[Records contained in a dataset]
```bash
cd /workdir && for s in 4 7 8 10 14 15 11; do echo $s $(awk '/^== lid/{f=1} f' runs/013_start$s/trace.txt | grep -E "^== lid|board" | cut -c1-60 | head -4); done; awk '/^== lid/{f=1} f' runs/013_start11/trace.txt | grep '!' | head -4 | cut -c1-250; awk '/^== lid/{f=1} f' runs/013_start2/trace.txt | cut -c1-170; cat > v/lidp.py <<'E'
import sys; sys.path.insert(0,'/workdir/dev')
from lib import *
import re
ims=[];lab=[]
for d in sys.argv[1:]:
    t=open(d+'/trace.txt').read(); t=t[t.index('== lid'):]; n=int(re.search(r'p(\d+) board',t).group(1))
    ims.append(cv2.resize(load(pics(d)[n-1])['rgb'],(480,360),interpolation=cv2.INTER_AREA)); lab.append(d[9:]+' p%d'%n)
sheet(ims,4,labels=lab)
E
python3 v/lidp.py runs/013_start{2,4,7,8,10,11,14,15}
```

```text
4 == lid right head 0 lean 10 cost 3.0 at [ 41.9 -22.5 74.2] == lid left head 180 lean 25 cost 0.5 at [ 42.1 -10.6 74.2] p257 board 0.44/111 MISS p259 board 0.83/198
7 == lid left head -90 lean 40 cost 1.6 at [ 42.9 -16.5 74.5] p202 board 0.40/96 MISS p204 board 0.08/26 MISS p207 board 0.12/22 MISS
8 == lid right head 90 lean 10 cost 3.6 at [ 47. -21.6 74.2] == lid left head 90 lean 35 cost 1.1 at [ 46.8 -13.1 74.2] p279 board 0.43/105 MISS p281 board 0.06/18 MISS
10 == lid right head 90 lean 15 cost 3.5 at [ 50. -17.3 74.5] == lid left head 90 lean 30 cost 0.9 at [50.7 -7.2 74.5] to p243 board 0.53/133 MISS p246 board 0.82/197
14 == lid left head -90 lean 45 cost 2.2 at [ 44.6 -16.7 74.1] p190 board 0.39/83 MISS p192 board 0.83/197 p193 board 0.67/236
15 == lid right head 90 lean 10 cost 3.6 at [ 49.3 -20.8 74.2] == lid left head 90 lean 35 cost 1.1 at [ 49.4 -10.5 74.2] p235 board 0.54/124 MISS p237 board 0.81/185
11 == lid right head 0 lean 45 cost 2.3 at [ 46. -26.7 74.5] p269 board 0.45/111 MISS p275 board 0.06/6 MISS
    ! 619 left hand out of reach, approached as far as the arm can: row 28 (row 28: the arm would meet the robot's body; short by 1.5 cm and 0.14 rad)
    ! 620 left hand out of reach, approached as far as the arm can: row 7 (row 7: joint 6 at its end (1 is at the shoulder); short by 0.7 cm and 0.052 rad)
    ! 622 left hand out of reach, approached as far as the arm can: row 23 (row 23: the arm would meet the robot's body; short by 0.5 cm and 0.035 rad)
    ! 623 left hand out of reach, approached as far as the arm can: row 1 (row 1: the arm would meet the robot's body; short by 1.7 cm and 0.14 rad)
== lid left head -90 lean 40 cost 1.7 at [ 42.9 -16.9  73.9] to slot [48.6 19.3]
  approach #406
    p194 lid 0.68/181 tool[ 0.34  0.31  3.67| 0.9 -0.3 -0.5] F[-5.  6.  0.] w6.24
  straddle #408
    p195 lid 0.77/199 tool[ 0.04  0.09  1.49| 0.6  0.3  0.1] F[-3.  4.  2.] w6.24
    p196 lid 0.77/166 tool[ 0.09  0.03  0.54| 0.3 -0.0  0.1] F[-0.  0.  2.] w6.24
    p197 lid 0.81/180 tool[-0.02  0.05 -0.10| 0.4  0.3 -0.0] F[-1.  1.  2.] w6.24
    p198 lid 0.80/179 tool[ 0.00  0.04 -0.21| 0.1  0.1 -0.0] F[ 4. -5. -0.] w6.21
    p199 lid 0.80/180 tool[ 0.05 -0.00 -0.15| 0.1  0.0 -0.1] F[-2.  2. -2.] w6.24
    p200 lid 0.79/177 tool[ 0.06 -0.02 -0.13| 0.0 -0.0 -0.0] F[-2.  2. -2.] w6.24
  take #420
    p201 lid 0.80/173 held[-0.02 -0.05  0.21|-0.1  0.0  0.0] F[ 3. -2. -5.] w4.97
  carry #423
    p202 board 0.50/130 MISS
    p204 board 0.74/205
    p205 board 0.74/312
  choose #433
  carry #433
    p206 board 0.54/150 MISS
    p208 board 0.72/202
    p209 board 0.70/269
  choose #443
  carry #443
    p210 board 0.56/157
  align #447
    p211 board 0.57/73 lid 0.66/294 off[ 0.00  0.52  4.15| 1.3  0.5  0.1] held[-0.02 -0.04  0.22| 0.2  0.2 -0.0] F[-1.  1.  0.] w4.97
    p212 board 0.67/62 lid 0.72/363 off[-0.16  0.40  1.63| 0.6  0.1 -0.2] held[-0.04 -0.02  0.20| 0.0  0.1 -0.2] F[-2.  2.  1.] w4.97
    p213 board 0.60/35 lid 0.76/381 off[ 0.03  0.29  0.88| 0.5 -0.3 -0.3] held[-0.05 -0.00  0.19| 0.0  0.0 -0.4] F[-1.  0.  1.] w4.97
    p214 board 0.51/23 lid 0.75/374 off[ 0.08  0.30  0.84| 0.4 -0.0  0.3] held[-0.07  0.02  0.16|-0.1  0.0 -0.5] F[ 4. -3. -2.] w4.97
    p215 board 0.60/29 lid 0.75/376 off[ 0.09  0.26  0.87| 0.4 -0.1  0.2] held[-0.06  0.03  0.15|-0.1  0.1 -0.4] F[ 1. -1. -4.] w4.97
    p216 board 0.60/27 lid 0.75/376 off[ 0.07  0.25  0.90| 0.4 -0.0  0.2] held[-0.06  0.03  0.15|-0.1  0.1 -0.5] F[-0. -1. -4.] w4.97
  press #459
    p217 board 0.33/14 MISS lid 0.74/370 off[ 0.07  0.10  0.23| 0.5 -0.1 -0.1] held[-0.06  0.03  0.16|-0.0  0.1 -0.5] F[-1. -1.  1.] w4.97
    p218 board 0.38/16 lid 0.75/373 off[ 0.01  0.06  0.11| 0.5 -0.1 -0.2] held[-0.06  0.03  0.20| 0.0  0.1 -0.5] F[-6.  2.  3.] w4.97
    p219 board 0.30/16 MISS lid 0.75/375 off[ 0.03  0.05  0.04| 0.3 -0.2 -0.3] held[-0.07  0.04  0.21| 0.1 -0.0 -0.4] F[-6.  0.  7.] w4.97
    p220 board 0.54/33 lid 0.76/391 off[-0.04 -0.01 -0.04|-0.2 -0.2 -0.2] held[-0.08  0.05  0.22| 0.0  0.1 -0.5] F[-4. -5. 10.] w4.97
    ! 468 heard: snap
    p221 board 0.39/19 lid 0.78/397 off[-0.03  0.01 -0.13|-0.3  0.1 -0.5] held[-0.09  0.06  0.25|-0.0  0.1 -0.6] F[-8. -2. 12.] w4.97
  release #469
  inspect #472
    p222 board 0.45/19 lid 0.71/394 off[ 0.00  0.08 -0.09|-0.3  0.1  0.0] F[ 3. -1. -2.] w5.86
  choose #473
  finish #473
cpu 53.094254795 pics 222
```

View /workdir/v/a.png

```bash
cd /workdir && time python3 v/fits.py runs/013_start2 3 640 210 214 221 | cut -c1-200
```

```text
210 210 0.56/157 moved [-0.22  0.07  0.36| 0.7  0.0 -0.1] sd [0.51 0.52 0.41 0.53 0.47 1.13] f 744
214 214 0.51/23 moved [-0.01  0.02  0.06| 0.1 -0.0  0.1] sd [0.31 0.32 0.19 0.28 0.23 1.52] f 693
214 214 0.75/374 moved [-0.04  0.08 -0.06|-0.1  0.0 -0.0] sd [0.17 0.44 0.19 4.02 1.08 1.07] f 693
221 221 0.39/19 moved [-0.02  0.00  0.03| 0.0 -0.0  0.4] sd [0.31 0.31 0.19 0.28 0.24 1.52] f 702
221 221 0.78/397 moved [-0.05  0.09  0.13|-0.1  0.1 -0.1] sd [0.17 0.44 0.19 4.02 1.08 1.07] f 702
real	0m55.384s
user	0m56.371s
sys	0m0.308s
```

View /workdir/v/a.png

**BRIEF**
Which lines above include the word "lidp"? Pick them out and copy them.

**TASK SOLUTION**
cd /workdir && for s in 4 7 8 10 14 15 11; do echo $s $(awk '/^== lid/{f=1} f' runs/013_start$s/trace.txt | grep -E "^== lid|board" | cut -c1-60 | head -4); done; awk '/^== lid/{f=1} f' runs/013_start11/trace.txt | grep '!' | head -4 | cut -c1-250; awk '/^== lid/{f=1} f' runs/013_start2/trace.txt | cut -c1-170; cat > v/lidp.py <<'E'
python3 v/lidp.py runs/013_start{2,4,7,8,10,11,14,15}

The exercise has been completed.